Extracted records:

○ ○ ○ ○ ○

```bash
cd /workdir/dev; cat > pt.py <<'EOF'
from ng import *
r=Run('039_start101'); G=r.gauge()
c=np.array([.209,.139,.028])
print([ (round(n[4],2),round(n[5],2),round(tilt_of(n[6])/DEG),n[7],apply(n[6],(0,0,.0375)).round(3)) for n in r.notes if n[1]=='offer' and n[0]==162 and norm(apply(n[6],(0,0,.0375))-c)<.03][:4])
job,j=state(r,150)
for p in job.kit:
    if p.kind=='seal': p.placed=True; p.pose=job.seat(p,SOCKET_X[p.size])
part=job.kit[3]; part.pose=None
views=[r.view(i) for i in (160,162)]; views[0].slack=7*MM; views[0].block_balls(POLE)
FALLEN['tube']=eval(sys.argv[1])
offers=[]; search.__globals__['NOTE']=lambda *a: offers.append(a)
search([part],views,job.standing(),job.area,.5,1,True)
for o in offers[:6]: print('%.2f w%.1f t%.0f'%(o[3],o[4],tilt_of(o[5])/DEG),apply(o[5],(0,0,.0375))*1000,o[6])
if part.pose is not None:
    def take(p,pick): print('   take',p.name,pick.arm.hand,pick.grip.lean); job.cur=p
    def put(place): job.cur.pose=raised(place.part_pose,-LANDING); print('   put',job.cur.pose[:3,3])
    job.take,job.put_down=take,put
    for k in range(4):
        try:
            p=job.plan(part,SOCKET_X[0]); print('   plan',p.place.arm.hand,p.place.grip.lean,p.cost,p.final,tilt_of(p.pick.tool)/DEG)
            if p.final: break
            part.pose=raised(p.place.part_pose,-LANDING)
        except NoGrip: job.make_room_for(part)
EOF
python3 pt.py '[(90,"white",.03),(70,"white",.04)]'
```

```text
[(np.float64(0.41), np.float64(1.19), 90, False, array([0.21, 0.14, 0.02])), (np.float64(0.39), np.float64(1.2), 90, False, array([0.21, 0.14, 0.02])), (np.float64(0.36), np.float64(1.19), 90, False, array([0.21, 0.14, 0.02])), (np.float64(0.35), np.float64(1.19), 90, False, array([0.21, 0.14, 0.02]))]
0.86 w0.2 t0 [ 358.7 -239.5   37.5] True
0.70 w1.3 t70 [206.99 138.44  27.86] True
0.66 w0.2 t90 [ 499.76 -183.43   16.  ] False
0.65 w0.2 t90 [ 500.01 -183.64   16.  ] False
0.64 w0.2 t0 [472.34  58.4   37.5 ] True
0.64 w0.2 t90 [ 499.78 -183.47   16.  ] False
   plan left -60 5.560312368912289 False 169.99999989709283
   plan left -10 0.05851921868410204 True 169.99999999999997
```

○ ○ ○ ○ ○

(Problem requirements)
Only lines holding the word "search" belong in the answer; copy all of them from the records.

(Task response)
offers=[]; search.__globals__['NOTE']=lambda *a: offers.append(a)
search([part],views,job.standing(),job.area,.5,1,True)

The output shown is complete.